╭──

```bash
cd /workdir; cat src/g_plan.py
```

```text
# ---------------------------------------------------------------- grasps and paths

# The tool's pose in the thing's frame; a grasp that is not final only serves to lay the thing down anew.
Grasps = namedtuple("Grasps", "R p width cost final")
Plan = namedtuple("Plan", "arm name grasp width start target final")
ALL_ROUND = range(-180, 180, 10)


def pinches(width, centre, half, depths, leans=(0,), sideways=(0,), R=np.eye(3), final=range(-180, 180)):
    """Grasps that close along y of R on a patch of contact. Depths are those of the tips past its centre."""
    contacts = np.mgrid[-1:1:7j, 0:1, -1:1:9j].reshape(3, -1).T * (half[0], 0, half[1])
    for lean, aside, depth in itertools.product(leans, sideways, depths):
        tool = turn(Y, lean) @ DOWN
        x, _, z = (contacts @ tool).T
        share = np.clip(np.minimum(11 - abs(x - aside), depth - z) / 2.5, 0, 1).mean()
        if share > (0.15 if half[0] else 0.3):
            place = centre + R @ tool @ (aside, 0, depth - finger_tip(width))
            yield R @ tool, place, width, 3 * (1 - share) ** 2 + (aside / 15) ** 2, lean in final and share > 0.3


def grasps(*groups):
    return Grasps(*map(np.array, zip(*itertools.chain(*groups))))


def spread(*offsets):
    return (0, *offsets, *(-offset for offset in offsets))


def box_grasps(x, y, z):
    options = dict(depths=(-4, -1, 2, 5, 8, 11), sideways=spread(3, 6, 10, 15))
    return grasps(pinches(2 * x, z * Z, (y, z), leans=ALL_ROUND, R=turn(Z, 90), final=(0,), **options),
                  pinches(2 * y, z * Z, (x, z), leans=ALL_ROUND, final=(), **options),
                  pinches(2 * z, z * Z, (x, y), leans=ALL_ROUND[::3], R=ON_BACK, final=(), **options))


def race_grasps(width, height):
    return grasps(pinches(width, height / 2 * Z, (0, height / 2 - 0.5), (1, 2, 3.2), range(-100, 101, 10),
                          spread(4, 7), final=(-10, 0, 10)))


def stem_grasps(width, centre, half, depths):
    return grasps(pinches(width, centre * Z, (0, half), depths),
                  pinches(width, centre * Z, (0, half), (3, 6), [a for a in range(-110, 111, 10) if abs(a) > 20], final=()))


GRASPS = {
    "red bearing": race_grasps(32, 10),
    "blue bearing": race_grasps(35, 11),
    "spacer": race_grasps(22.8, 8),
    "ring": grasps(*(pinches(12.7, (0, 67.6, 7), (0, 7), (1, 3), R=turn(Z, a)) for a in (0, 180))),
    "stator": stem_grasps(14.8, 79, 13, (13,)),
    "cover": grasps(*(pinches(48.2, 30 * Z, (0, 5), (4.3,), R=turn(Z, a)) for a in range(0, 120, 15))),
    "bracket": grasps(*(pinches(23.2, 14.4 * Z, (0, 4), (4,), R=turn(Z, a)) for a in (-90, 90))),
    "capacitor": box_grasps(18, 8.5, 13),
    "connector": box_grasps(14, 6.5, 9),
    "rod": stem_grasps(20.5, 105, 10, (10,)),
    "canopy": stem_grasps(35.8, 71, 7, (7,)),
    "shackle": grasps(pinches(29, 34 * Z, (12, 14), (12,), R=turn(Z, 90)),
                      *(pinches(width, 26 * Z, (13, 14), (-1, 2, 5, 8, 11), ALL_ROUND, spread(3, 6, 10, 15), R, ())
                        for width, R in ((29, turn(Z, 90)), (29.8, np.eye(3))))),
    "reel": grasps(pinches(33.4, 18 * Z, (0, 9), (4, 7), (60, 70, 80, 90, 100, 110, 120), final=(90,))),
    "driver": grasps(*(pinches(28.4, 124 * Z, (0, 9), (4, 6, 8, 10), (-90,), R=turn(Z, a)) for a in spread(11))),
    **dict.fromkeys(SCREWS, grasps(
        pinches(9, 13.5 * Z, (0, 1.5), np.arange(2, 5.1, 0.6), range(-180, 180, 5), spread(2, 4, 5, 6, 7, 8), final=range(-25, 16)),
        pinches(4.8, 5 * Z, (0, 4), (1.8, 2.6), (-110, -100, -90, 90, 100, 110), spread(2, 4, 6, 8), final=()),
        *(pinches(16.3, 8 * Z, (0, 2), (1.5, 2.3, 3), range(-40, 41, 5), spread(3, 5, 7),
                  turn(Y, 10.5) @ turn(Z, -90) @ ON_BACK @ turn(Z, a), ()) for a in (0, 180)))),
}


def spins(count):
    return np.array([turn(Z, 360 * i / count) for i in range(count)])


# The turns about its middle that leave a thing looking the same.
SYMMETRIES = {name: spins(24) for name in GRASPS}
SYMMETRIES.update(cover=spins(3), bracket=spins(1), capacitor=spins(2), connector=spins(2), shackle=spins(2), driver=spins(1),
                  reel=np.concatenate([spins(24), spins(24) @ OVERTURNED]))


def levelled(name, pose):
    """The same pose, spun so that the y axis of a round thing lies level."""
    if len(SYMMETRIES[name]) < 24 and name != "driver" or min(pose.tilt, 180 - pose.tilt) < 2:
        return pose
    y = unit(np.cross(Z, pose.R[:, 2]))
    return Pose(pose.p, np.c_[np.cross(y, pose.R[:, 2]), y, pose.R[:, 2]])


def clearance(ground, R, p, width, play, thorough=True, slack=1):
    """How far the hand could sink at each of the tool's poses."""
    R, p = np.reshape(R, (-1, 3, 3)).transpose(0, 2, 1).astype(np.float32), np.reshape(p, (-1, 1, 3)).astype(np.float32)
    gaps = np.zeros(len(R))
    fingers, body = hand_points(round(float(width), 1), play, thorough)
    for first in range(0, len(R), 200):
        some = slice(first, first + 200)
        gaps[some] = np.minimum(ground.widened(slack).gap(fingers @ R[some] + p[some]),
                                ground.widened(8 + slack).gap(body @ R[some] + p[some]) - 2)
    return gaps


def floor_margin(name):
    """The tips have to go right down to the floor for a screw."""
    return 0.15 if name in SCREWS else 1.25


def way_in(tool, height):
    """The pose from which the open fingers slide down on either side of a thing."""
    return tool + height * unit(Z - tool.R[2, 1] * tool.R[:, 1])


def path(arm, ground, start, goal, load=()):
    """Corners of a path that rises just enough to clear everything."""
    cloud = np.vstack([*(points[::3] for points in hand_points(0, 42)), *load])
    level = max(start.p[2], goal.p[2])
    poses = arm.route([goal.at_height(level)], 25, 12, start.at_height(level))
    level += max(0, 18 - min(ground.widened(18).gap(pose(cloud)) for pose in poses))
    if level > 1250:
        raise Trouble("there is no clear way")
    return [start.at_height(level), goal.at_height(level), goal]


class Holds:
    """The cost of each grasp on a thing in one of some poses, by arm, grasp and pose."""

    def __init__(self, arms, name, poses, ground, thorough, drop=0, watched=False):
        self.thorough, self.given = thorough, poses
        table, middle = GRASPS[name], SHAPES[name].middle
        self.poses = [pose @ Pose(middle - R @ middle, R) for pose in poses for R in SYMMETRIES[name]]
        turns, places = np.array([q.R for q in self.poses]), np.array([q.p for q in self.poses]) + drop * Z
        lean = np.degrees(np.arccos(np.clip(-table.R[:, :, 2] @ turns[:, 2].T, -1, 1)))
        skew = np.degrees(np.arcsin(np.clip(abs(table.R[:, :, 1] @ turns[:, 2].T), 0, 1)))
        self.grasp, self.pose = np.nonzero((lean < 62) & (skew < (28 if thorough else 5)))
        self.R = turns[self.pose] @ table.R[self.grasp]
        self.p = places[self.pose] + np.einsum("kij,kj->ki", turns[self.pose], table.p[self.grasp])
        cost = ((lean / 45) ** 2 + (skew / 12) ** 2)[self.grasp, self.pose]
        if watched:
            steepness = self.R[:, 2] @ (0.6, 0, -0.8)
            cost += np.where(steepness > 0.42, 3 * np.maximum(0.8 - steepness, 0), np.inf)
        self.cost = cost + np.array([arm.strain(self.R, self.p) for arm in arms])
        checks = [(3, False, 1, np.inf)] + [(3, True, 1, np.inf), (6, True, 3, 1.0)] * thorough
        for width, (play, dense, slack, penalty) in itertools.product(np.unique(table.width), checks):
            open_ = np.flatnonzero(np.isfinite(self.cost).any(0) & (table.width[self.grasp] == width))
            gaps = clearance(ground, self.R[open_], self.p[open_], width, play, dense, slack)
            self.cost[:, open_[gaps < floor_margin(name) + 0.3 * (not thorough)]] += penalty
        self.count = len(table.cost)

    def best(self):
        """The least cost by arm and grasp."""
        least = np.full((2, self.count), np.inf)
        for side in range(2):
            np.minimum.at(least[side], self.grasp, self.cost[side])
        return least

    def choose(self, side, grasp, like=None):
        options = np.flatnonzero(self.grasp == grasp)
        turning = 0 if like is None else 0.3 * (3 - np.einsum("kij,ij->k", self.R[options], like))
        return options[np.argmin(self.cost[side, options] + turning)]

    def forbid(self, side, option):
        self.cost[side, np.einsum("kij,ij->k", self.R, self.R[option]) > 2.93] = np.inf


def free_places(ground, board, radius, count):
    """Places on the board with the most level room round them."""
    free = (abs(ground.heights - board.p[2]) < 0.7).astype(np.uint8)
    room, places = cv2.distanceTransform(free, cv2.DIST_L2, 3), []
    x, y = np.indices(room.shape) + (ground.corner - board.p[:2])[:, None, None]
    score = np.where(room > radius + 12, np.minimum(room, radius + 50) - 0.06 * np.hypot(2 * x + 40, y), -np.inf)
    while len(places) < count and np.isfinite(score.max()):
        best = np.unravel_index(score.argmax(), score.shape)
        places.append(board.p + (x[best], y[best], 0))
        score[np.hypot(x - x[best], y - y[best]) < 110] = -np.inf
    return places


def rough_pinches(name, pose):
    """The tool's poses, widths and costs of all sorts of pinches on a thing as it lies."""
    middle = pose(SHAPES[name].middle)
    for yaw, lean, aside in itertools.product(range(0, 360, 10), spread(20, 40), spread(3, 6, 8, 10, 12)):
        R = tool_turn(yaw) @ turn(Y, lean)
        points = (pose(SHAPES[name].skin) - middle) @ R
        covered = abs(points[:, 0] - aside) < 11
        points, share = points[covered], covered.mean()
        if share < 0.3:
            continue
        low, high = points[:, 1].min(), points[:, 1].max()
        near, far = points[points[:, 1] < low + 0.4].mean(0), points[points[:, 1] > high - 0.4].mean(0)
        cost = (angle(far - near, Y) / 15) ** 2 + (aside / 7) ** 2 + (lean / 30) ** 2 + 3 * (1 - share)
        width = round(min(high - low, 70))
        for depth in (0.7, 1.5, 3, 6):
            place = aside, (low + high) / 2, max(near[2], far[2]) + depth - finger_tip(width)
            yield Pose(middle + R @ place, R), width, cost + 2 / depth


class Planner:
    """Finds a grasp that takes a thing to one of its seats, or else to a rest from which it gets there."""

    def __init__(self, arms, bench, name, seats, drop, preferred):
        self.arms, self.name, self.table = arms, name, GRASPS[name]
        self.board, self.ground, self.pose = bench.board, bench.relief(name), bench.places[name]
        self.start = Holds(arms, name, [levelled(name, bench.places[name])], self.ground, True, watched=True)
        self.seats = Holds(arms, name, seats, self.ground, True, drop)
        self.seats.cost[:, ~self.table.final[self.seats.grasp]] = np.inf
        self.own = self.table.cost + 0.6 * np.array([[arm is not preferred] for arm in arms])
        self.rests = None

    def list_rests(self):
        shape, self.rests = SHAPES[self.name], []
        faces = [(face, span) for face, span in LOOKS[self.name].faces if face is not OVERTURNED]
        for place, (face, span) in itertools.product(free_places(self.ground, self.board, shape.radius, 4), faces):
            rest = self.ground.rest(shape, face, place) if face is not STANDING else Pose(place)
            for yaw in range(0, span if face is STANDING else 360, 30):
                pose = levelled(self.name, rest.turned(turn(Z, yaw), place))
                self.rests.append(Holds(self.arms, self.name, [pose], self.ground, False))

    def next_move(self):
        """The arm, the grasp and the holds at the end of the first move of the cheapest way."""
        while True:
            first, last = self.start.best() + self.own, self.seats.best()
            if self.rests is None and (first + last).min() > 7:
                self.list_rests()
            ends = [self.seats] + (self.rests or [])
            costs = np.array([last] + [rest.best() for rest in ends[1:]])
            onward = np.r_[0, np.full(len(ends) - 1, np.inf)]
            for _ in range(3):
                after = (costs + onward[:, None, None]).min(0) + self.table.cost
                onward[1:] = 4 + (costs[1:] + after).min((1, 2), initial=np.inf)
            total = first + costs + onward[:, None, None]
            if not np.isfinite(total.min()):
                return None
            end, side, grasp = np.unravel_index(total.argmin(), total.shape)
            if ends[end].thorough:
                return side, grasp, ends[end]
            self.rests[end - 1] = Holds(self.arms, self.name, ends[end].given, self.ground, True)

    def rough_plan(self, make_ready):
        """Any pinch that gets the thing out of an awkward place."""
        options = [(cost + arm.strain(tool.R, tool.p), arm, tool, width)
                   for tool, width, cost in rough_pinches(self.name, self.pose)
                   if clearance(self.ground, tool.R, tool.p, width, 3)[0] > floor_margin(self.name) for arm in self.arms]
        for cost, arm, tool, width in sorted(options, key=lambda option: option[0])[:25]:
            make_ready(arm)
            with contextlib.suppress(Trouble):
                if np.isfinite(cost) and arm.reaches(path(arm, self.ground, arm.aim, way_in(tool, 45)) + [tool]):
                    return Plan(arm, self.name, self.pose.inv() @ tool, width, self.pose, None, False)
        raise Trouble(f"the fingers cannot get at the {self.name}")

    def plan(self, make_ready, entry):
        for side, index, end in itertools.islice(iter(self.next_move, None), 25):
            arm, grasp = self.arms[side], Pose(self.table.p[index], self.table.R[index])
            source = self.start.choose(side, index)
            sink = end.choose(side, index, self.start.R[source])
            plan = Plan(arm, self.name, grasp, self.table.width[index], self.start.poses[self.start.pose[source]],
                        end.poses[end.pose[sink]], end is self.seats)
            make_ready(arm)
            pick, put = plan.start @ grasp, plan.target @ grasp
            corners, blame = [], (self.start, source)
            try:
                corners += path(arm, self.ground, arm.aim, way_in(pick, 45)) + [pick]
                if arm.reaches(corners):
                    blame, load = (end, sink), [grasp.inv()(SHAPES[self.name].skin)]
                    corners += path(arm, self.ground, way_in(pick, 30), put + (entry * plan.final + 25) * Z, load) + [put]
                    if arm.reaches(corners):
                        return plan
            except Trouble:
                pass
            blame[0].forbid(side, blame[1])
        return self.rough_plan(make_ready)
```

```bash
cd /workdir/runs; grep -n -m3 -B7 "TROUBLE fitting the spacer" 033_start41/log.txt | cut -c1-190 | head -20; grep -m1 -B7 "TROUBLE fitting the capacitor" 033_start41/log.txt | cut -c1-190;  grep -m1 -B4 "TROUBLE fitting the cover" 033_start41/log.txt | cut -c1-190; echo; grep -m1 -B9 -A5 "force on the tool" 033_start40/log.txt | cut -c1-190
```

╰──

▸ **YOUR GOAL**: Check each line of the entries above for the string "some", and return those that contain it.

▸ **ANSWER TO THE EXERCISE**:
        some = slice(first, first + 200)
        gaps[some] = np.minimum(ground.widened(slack).gap(fingers @ R[some] + p[some]),
                                ground.widened(8 + slack).gap(body @ R[some] + p[some]) - 2)
    """The cost of each grasp on a thing in one of some poses, by arm, grasp and pose."""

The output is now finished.